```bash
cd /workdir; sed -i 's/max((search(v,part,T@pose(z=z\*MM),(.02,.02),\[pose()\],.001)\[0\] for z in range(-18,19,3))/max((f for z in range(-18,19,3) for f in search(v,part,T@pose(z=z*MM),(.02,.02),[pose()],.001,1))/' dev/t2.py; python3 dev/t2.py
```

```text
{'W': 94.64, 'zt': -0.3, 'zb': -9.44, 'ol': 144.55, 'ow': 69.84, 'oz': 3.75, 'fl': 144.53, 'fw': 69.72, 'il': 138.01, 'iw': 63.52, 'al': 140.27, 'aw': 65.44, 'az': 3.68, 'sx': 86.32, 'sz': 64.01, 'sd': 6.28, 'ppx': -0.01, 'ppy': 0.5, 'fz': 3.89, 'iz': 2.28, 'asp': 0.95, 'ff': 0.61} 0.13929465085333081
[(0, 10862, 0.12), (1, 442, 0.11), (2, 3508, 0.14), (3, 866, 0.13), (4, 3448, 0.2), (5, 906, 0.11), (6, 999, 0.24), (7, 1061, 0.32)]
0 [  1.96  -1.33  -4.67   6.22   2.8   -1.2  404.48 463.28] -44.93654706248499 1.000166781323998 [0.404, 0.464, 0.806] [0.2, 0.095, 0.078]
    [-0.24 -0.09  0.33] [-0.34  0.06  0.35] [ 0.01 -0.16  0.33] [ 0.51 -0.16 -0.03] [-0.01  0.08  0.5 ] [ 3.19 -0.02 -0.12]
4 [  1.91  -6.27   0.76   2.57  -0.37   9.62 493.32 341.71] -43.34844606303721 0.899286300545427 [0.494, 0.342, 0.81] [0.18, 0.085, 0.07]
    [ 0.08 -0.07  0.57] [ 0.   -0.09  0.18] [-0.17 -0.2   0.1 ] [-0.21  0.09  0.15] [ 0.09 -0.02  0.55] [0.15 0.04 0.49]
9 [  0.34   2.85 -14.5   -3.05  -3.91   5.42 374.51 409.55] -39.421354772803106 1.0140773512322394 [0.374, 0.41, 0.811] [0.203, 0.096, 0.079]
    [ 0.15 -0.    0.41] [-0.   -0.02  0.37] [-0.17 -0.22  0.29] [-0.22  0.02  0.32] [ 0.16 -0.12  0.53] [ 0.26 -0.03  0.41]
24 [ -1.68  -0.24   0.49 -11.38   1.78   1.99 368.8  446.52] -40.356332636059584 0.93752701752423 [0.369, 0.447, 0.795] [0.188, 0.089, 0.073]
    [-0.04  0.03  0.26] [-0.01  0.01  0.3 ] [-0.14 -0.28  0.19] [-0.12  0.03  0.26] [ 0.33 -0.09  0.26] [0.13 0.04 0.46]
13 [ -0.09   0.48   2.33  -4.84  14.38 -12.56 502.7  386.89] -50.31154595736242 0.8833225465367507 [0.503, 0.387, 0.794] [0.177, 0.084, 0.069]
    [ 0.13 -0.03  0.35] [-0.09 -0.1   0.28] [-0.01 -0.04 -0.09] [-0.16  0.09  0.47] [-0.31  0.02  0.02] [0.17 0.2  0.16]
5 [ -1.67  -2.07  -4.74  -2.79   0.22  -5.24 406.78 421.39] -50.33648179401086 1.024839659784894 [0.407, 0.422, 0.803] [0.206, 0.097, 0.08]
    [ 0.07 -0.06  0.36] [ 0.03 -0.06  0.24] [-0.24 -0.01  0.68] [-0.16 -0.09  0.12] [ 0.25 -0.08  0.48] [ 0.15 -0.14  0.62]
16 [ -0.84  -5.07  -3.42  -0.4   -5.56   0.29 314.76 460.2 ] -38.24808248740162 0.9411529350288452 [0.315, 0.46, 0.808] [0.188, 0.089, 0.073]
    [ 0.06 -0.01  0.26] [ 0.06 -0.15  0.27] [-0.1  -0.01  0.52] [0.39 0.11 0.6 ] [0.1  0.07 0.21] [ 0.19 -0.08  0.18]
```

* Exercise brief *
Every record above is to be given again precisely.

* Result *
```bash
cd /workdir; sed -i 's/max((search(v,part,T@pose(z=z\*MM),(.02,.02),\[pose()\],.001)\[0\] for z in range(-18,19,3))/max((f for z in range(-18,19,3) for f in search(v,part,T@pose(z=z*MM),(.02,.02),[pose()],.001,1))/' dev/t2.py; python3 dev/t2.py
```

```text
{'W': 94.64, 'zt': -0.3, 'zb': -9.44, 'ol': 144.55, 'ow': 69.84, 'oz': 3.75, 'fl': 144.53, 'fw': 69.72, 'il': 138.01, 'iw': 63.52, 'al': 140.27, 'aw': 65.44, 'az': 3.68, 'sx': 86.32, 'sz': 64.01, 'sd': 6.28, 'ppx': -0.01, 'ppy': 0.5, 'fz': 3.89, 'iz': 2.28, 'asp': 0.95, 'ff': 0.61} 0.13929465085333081
[(0, 10862, 0.12), (1, 442, 0.11), (2, 3508, 0.14), (3, 866, 0.13), (4, 3448, 0.2), (5, 906, 0.11), (6, 999, 0.24), (7, 1061, 0.32)]
0 [  1.96  -1.33  -4.67   6.22   2.8   -1.2  404.48 463.28] -44.93654706248499 1.000166781323998 [0.404, 0.464, 0.806] [0.2, 0.095, 0.078]
    [-0.24 -0.09  0.33] [-0.34  0.06  0.35] [ 0.01 -0.16  0.33] [ 0.51 -0.16 -0.03] [-0.01  0.08  0.5 ] [ 3.19 -0.02 -0.12]
4 [  1.91  -6.27   0.76   2.57  -0.37   9.62 493.32 341.71] -43.34844606303721 0.899286300545427 [0.494, 0.342, 0.81] [0.18, 0.085, 0.07]
    [ 0.08 -0.07  0.57] [ 0.   -0.09  0.18] [-0.17 -0.2   0.1 ] [-0.21  0.09  0.15] [ 0.09 -0.02  0.55] [0.15 0.04 0.49]
9 [  0.34   2.85 -14.5   -3.05  -3.91   5.42 374.51 409.55] -39.421354772803106 1.0140773512322394 [0.374, 0.41, 0.811] [0.203, 0.096, 0.079]
    [ 0.15 -0.    0.41] [-0.   -0.02  0.37] [-0.17 -0.22  0.29] [-0.22  0.02  0.32] [ 0.16 -0.12  0.53] [ 0.26 -0.03  0.41]
24 [ -1.68  -0.24   0.49 -11.38   1.78   1.99 368.8  446.52] -40.356332636059584 0.93752701752423 [0.369, 0.447, 0.795] [0.188, 0.089, 0.073]
    [-0.04  0.03  0.26] [-0.01  0.01  0.3 ] [-0.14 -0.28  0.19] [-0.12  0.03  0.26] [ 0.33 -0.09  0.26] [0.13 0.04 0.46]
13 [ -0.09   0.48   2.33  -4.84  14.38 -12.56 502.7  386.89] -50.31154595736242 0.8833225465367507 [0.503, 0.387, 0.794] [0.177, 0.084, 0.069]
    [ 0.13 -0.03  0.35] [-0.09 -0.1   0.28] [-0.01 -0.04 -0.09] [-0.16  0.09  0.47] [-0.31  0.02  0.02] [0.17 0.2  0.16]
5 [ -1.67  -2.07  -4.74  -2.79   0.22  -5.24 406.78 421.39] -50.33648179401086 1.024839659784894 [0.407, 0.422, 0.803] [0.206, 0.097, 0.08]
    [ 0.07 -0.06  0.36] [ 0.03 -0.06  0.24] [-0.24 -0.01  0.68] [-0.16 -0.09  0.12] [ 0.25 -0.08  0.48] [ 0.15 -0.14  0.62]
16 [ -0.84  -5.07  -3.42  -0.4   -5.56   0.29 314.76 460.2 ] -38.24808248740162 0.9411529350288452 [0.315, 0.46, 0.808] [0.188, 0.089, 0.073]
    [ 0.06 -0.01  0.26] [ 0.06 -0.15  0.27] [-0.1  -0.01  0.52] [0.39 0.11 0.6 ] [0.1  0.07 0.21] [ 0.19 -0.08  0.18]
```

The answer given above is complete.